Au début, il n'y a rien. Juste la mer, un hôpital posé tout au bord de l'Atlantique et, au milieu, un vieil homme qui meurt. Peu à peu, toutefois, l'image se précise. Des personnages entrent en scène. Des personnages ou des souvenirs, ce qui, pour le narrateur, ce vieillard mourant qui se soucie si peu d'être magnifique qu'il le devient, revient au même.
Il y aurait donc les seins d'une jeune fille, caressés à un demi-siècle de distance dans une île, une patiente qu'il nomme "la Mystérieuse" et dont le hiératisme lui demeure une énigme fascinante, une aide-soignante à la douceur poignante, mais aussi les proches de cet homme, dont il oubliera peu à peu jusqu'au nom, au visage, à l'empreinte de leur peau. Et c'est ainsi que le vieil homme ne meurt pas, plus tout à fait là, mais pas encore absent, observant les dessins que l'eau laisse sur le rivage lorsque la mer se retire. Mondes mouvants, vagues songes, ce départ-là est un poème symphonique, une tragédie en sourdine.
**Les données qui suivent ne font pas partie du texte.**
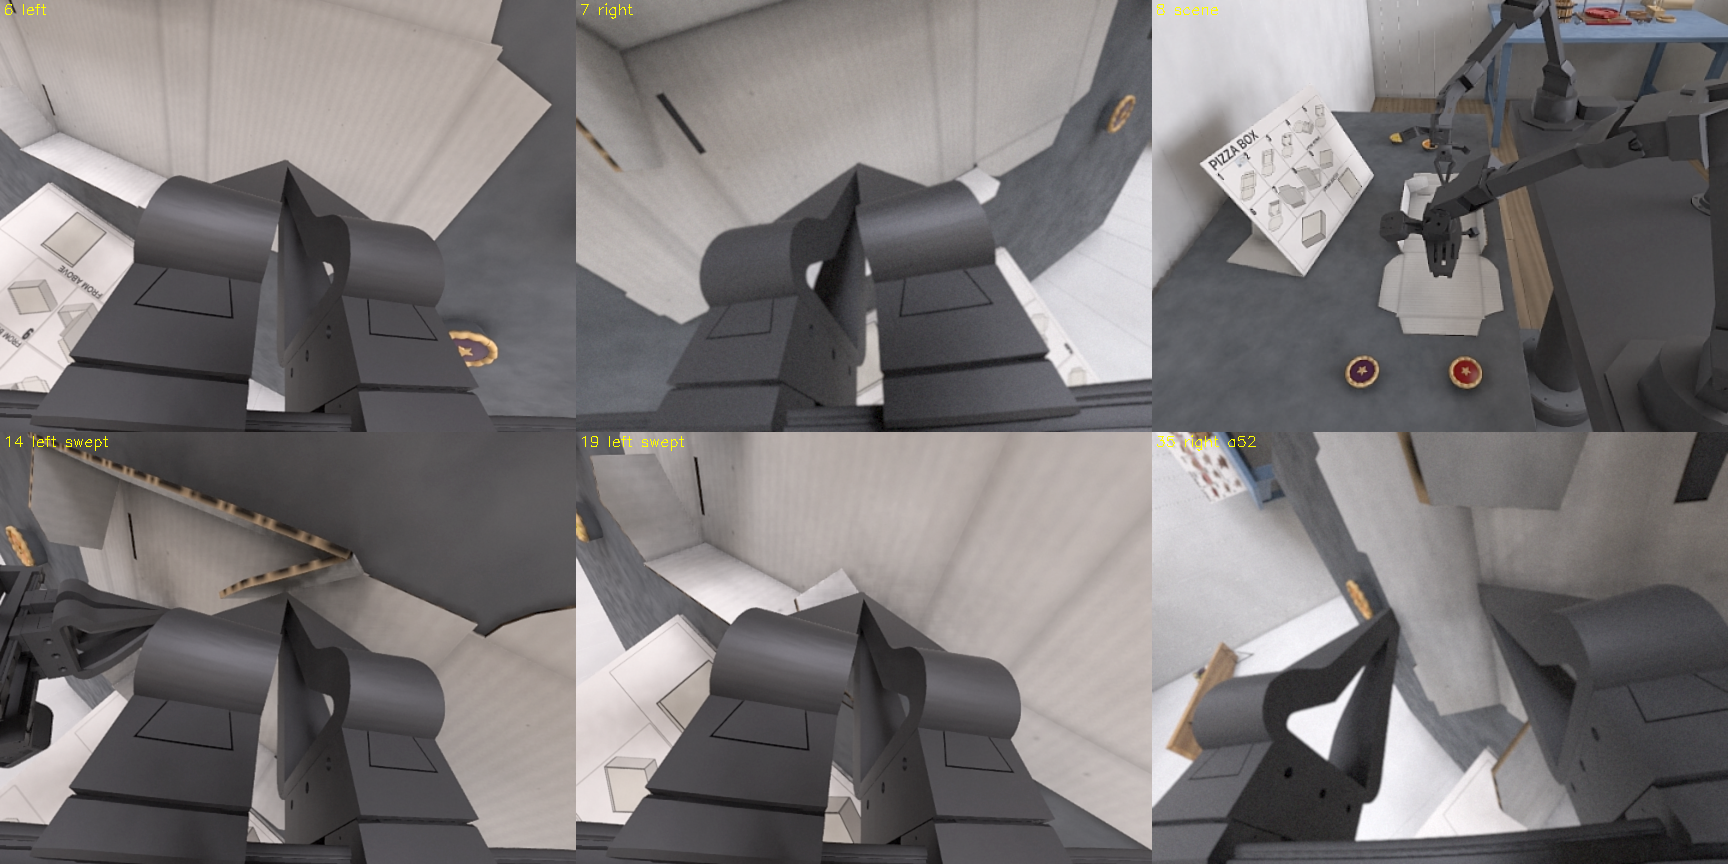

C'est tout l'univers, empreint d'un beau laconisme, de L'hôpital maritime, le deuxième roman de Pascal Ruffenach (après De ce côté du monde, Stock 1997). L'auteur, qui dans le "civil" dirige les publications jeunesse chez Bayard, y fait preuve d'une belle audace, affrontant le risque du pathétique. Ces histoires-là - un homme, la mer, le ciel -, d'un impressionnisme glacé, sont sublimes chez Duras ou chez le Gadenne de Baleine, et ridiculement mièvres presque partout ailleurs. Pourtant, Ruffenach s'en sort avec brio en ne cherchant jamais à "écrire plus haut que son sujet", ce qui est une politesse rendue à son lecteur. Et comme dans ces pages la sincérité rime avec une belle simplicité, il n'est pas interdit de se laisser emporter par cette barque poétique voguant sur le Styx.